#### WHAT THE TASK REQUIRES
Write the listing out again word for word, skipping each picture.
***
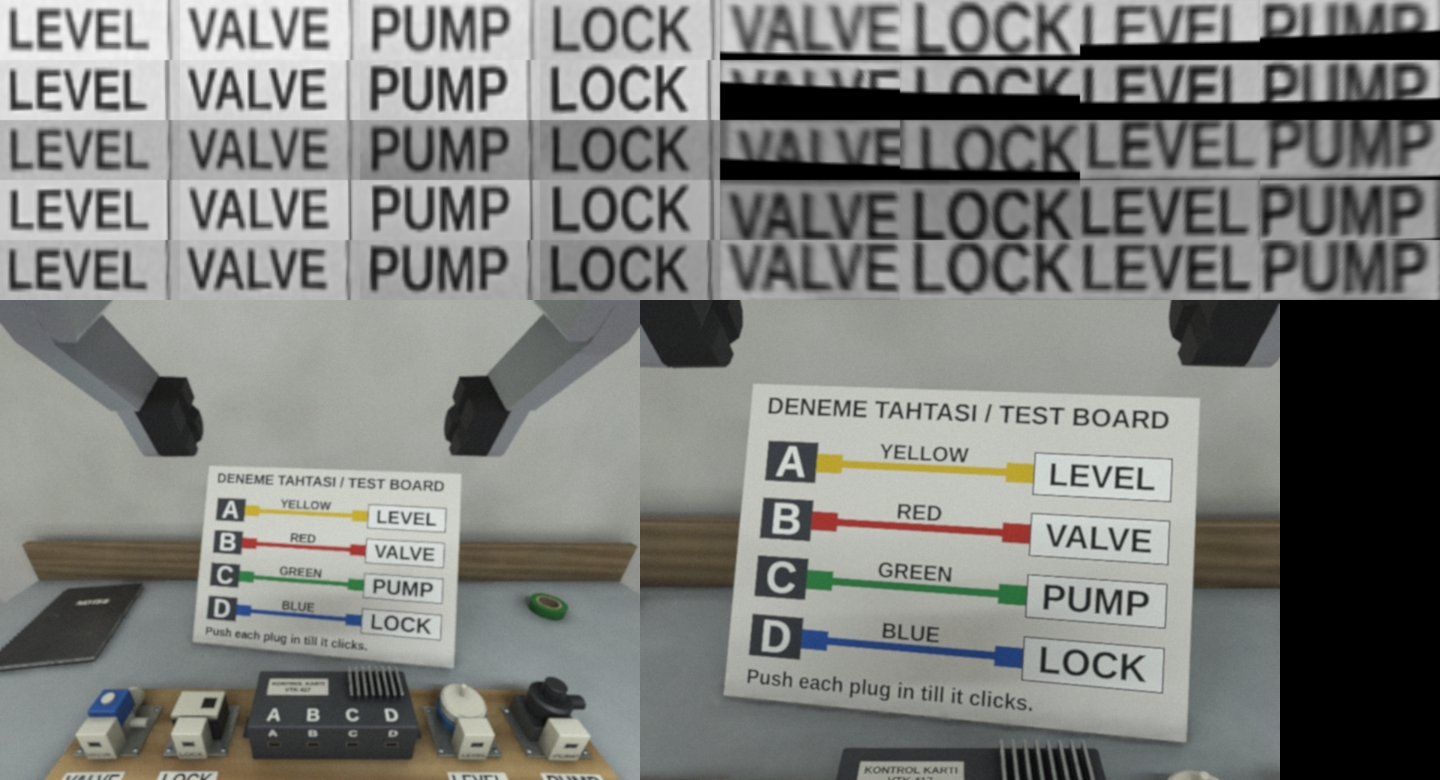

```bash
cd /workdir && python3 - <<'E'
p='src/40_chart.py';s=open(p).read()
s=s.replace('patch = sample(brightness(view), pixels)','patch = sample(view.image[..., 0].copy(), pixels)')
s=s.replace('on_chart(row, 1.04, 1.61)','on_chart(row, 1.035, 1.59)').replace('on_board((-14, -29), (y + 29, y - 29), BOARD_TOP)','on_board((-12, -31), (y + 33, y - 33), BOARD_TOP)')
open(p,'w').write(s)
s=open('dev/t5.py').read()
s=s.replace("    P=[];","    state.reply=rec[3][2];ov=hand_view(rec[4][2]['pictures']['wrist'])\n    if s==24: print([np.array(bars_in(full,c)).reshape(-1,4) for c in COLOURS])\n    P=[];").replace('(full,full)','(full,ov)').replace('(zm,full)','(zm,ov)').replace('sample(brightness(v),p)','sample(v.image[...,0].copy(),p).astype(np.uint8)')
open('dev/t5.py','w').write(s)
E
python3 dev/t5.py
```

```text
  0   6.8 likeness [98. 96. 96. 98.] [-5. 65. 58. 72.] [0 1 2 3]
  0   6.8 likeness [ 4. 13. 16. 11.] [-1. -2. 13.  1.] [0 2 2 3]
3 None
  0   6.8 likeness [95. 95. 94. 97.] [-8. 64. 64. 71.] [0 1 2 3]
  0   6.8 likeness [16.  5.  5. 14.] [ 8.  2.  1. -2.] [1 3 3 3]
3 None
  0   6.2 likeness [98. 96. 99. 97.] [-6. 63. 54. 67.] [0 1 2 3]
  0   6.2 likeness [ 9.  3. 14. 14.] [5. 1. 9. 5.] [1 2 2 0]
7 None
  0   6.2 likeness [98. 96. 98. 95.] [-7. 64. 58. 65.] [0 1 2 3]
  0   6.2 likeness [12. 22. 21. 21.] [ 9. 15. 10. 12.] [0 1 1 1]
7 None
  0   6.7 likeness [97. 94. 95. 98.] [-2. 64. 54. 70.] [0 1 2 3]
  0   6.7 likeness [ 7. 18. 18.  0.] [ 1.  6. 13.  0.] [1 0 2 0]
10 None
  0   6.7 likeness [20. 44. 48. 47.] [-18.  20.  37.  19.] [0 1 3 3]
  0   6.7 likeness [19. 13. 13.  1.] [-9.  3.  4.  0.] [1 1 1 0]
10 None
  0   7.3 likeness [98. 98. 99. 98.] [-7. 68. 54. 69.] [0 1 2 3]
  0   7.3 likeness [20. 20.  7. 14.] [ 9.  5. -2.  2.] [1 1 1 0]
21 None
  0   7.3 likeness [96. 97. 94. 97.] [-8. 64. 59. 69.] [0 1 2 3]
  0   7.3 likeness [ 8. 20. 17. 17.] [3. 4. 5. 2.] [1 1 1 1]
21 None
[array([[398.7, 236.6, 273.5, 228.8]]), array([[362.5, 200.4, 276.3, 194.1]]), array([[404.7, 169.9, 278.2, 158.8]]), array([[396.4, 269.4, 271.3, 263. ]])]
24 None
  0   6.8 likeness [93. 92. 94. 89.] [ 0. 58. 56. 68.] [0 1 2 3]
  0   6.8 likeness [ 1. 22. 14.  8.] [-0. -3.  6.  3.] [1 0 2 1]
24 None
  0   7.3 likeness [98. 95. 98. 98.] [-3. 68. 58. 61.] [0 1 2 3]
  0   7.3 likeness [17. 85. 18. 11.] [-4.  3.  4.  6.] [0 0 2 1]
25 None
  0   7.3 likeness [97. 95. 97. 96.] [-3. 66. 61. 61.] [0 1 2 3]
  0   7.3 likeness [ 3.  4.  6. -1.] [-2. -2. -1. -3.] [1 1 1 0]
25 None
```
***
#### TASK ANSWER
```bash
cd /workdir && python3 - <<'E'
p='src/40_chart.py';s=open(p).read()
s=s.replace('patch = sample(brightness(view), pixels)','patch = sample(view.image[..., 0].copy(), pixels)')
s=s.replace('on_chart(row, 1.04, 1.61)','on_chart(row, 1.035, 1.59)').replace('on_board((-14, -29), (y + 29, y - 29), BOARD_TOP)','on_board((-12, -31), (y + 33, y - 33), BOARD_TOP)')
open(p,'w').write(s)
s=open('dev/t5.py').read()
s=s.replace("    P=[];","    state.reply=rec[3][2];ov=hand_view(rec[4][2]['pictures']['wrist'])\n    if s==24: print([np.array(bars_in(full,c)).reshape(-1,4) for c in COLOURS])\n    P=[];").replace('(full,full)','(full,ov)').replace('(zm,full)','(zm,ov)').replace('sample(brightness(v),p)','sample(v.image[...,0].copy(),p).astype(np.uint8)')
open('dev/t5.py','w').write(s)
E
python3 dev/t5.py
```

```text
  0   6.8 likeness [98. 96. 96. 98.] [-5. 65. 58. 72.] [0 1 2 3]
  0   6.8 likeness [ 4. 13. 16. 11.] [-1. -2. 13.  1.] [0 2 2 3]
3 None
  0   6.8 likeness [95. 95. 94. 97.] [-8. 64. 64. 71.] [0 1 2 3]
  0   6.8 likeness [16.  5.  5. 14.] [ 8.  2.  1. -2.] [1 3 3 3]
3 None
  0   6.2 likeness [98. 96. 99. 97.] [-6. 63. 54. 67.] [0 1 2 3]
  0   6.2 likeness [ 9.  3. 14. 14.] [5. 1. 9. 5.] [1 2 2 0]
7 None
  0   6.2 likeness [98. 96. 98. 95.] [-7. 64. 58. 65.] [0 1 2 3]
  0   6.2 likeness [12. 22. 21. 21.] [ 9. 15. 10. 12.] [0 1 1 1]
7 None
  0   6.7 likeness [97. 94. 95. 98.] [-2. 64. 54. 70.] [0 1 2 3]
  0   6.7 likeness [ 7. 18. 18.  0.] [ 1.  6. 13.  0.] [1 0 2 0]
10 None
  0   6.7 likeness [20. 44. 48. 47.] [-18.  20.  37.  19.] [0 1 3 3]
  0   6.7 likeness [19. 13. 13.  1.] [-9.  3.  4.  0.] [1 1 1 0]
10 None
  0   7.3 likeness [98. 98. 99. 98.] [-7. 68. 54. 69.] [0 1 2 3]
  0   7.3 likeness [20. 20.  7. 14.] [ 9.  5. -2.  2.] [1 1 1 0]
21 None
  0   7.3 likeness [96. 97. 94. 97.] [-8. 64. 59. 69.] [0 1 2 3]
  0   7.3 likeness [ 8. 20. 17. 17.] [3. 4. 5. 2.] [1 1 1 1]
21 None
[array([[398.7, 236.6, 273.5, 228.8]]), array([[362.5, 200.4, 276.3, 194.1]]), array([[404.7, 169.9, 278.2, 158.8]]), array([[396.4, 269.4, 271.3, 263. ]])]
24 None
  0   6.8 likeness [93. 92. 94. 89.] [ 0. 58. 56. 68.] [0 1 2 3]
  0   6.8 likeness [ 1. 22. 14.  8.] [-0. -3.  6.  3.] [1 0 2 1]
24 None
  0   7.3 likeness [98. 95. 98. 98.] [-3. 68. 58. 61.] [0 1 2 3]
  0   7.3 likeness [17. 85. 18. 11.] [-4.  3.  4.  6.] [0 0 2 1]
25 None
  0   7.3 likeness [97. 95. 97. 96.] [-3. 66. 61. 61.] [0 1 2 3]
  0   7.3 likeness [ 3.  4.  6. -1.] [-2. -2. -1. -3.] [1 1 1 0]
25 None
```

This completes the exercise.